Inspired by a trip to Israel by the two legislators, the bill amends previous legislation to extend U.S.-Israel homeland security research and antiterrorism programs to include cybersecurity, and proposes a cybersecurity grant program at the Department of Homeland Security to promote joint U.S.-Israel R&D projects.
The bill “[takes] us one step closer toward establishing new levels of cybersecurity collaboration with our strongest and most trusted ally in the Middle East,” said Rep. Ratcliffe.
Lawmakers Introduce Bipartisan Legislation to Foster U.S.-Israel Space Collaboration
On Sept. 9, Reps. Derek Kilmer (D-WA), Jim Bridenstine (R-OK), Marc Veasey (D-TX) and Mario Diaz-Balart (R-FL) introduced the United States and Israel Space Cooperation Act, a bipartisan piece of legislation that would advance U.S.-Israel space cooperation by encouraging collaboration between NASA and Israel Space Agency (ISA) scientists. As of Sept. 15, the bill had 20 cosponsors from both political parties—10 Democrats and 10 Republicans.
“For decades, the United States has worked with our allies to pursue new frontiers in science and space,” said Rep. Kilmer. “This bill allows us to work with one of our key partners to continue that pursuit. In turn, it will keep us on a path that fosters innovation and experimentation, encourage the growth of the U.S. space industry and create American jobs.”
NASA and ISA have cooperated on numerous research and development projects since 1996, the year the two space agencies signed their first agreement outlining areas of mutual cooperation. On Oct. 13, 2015, NASA and ISA signed a framework agreement to foster cooperation in the peaceful exploration of outer space.
Bipartisan Congressional Letter Disavows Anti-Israel UNESCO Resolution
On Oct. 10, 39 members of Congress sent a bipartisan, bicameral letter to the executive board members of the United Nations Educational, Scientific and Cultural Organization (UNESCO) urging the organization to oppose a resolution that minimizes the historic Jewish and Christian links to Jerusalem.
Spearheaded by Rep. Ileana Ros-Lehtinen (R-FL) and Sen. Ted Cruz (R-TX), the members of Congress emphasize that the resolution “delegitimizes the state of Israel.”
“This unnecessarily divisive and selective resolution undermines the very purpose and integrity of UNESCO by seeking to rewrite Jerusalem's history, rejects Jerusalem's multi-cultural heritage, and undercuts Jerusalem's extraordinary diversity.

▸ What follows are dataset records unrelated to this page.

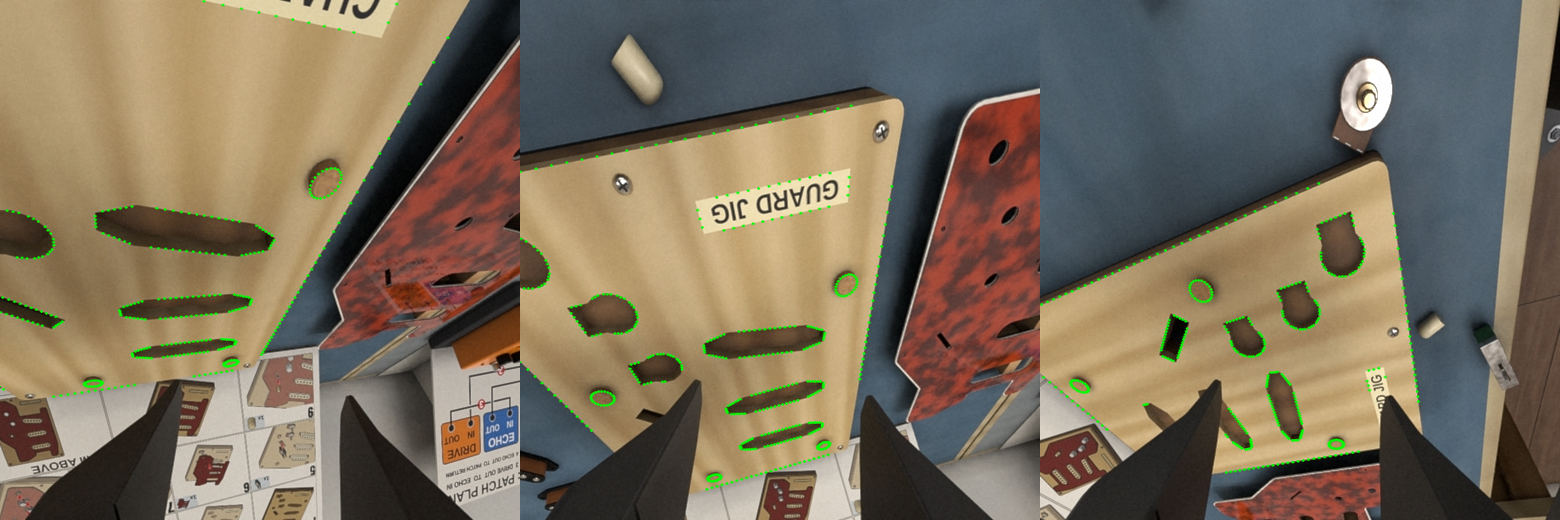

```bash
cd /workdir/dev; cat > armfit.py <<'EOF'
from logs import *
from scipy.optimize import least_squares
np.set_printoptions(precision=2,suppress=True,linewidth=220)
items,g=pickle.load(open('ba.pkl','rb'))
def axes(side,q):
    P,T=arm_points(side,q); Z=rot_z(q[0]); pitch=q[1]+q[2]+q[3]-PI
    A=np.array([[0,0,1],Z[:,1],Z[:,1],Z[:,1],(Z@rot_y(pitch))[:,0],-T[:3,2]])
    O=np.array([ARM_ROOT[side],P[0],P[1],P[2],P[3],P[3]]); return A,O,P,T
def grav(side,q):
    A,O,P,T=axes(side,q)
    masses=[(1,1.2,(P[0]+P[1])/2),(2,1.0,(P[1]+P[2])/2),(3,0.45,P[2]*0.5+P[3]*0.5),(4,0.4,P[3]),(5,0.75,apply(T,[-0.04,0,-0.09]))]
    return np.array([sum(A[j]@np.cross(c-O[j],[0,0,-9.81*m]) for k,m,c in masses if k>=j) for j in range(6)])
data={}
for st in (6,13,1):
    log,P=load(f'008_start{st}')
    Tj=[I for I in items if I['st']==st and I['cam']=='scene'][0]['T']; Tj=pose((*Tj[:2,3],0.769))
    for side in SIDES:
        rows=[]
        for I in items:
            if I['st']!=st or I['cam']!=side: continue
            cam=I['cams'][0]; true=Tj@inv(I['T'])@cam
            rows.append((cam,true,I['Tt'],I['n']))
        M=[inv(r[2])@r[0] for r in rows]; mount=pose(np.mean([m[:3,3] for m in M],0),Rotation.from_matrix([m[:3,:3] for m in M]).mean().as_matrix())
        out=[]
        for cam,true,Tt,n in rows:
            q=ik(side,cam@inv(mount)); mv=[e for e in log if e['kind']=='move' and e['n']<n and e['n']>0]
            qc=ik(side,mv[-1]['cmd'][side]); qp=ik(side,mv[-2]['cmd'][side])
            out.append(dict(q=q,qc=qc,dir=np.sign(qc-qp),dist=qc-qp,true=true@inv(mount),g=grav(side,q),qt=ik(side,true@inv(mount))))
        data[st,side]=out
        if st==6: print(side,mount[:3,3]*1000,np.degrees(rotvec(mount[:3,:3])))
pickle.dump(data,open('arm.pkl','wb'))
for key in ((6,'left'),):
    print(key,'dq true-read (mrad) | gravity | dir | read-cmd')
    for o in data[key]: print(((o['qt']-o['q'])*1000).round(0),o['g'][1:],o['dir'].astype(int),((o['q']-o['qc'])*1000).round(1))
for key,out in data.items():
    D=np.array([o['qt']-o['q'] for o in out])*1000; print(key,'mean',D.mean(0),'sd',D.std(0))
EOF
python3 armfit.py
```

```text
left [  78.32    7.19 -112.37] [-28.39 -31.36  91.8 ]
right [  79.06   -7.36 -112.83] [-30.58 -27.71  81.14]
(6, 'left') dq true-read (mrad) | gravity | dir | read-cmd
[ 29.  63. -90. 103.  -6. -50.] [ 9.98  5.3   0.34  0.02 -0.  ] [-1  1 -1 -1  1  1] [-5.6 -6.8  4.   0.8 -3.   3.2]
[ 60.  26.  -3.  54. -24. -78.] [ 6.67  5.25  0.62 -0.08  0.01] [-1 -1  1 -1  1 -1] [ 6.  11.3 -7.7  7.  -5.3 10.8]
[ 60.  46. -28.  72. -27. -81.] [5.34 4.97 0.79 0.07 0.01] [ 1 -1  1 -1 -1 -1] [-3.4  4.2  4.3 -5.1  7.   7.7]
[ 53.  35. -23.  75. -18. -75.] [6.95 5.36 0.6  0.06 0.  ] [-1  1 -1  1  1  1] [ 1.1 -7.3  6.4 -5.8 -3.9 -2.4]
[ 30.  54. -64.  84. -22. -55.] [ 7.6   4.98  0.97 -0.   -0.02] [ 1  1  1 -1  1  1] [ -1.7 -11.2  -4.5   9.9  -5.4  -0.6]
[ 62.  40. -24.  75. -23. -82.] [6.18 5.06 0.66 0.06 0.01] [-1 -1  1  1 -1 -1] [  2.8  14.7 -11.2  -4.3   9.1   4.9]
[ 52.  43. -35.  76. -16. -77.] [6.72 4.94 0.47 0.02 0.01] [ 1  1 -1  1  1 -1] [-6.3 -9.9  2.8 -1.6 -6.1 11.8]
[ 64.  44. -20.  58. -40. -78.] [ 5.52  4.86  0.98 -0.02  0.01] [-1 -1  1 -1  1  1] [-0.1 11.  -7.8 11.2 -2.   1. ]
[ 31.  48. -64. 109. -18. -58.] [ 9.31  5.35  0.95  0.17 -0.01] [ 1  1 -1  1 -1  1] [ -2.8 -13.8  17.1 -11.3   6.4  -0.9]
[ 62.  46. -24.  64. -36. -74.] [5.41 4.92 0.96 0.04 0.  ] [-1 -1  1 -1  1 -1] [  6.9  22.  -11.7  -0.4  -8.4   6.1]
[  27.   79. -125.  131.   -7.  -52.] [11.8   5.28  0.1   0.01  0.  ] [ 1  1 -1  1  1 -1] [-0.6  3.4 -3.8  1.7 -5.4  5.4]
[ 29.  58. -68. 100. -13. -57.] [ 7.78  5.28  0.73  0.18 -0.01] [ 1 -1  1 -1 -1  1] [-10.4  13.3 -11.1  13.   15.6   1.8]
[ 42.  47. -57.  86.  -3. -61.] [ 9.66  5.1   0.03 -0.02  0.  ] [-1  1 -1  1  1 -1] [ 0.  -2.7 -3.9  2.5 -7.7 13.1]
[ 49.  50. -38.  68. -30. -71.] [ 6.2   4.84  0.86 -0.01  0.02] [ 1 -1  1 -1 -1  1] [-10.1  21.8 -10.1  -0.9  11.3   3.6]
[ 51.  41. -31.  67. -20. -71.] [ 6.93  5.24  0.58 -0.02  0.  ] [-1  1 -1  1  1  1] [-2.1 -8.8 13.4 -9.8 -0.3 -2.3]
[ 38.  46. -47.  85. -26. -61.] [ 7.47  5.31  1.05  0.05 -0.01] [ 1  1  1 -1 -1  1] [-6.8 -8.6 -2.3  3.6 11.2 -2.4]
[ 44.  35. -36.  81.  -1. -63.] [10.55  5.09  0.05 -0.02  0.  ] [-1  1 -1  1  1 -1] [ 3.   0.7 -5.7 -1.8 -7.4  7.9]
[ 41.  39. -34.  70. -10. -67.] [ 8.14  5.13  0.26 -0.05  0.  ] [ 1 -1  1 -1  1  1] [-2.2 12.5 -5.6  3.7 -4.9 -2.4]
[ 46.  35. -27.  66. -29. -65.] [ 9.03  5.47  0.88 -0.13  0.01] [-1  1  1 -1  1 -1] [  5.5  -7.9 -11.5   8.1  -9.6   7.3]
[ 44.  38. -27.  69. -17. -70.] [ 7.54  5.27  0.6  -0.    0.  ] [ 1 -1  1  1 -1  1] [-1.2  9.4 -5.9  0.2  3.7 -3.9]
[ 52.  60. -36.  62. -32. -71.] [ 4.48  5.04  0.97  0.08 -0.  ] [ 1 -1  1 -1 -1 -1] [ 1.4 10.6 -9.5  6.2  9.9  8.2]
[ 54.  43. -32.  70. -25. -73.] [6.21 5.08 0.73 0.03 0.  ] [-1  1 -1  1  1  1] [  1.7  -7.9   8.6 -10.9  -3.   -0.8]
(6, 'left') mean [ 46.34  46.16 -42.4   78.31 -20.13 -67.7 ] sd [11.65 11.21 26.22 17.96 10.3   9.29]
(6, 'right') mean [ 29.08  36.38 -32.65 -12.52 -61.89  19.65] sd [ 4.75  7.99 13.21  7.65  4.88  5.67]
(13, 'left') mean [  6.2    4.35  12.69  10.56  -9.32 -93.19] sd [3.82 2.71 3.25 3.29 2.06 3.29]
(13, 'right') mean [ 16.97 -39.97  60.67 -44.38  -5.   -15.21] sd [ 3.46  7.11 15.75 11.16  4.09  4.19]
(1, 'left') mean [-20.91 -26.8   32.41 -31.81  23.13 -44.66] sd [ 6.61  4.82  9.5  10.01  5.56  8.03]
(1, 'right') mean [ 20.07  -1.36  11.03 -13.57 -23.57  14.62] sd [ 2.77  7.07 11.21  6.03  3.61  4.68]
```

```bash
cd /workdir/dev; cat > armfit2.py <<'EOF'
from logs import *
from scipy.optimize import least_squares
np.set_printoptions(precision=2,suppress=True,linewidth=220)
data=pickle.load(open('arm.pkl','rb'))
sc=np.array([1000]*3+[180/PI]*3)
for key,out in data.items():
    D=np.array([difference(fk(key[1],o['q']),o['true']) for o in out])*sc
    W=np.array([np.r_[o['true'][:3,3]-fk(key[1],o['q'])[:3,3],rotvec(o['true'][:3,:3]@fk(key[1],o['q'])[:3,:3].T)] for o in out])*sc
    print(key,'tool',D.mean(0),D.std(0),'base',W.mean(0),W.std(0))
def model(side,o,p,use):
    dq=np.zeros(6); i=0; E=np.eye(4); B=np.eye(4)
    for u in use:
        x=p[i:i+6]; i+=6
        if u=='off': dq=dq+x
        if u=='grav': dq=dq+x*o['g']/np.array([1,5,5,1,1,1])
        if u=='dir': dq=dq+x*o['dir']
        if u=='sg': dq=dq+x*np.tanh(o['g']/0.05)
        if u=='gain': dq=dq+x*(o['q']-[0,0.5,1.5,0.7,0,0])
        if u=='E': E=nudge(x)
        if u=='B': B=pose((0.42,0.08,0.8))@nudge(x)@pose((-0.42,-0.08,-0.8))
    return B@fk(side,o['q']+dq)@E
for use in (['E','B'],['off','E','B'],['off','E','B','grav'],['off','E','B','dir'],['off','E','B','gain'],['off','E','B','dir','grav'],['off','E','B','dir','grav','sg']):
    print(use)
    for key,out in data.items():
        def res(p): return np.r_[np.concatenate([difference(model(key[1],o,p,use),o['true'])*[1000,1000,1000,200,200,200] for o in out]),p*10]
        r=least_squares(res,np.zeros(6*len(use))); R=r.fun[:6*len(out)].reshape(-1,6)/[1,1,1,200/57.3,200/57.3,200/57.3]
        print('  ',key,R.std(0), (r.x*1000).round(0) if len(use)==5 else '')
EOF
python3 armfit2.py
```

Forged in the aftermath of World War II, UNESCO strives to establish peace on the basis of humanity’s moral and intellectual solidarity. Attempting to erase the Jewish and Christian connection to this sacred city will further damage the prospects of peace between Israel and the Palestinians,” the letter states.
Additionally, Rep. Ros-Lehtinen and Sen. Cruz sent a separate letter to U.S. Ambassador to the United Nations Samantha Power and U.S. UNESCO Permanent Representative Crystal Nix-Hines urging them to vote against the measure.
“The resolution’s ill intent is unmistakable: to deny the historical record of the Jewish peoples’ connections to their holiest city and to imply that Jerusalem is inconsequential to Jews and Christians, with the intent of laying the groundwork for additional UN efforts to delegitimize Israel and undermine its status as the capital of the Jewish State,” said Rep. Ros-Lehtinen.
“The United Nations’ obsessive hostility towards Israel will be on display yet again this week as UNESCO considers another blatantly biased resolution that unjustly singles out our close ally Israel with false accusations and criticism, and attempts to erase the specific deep-rooted, historical connection of Jews and Christians to Jerusalem,” added Sen. Cruz.
Despite U.S. and European opposition, the UNESCO resolution passed. The United States, United Kingdom, Germany, Holland, Lithuania and Estonia voted against the measure. Twenty-four countries voted in favor of the resolution and 26 abstained.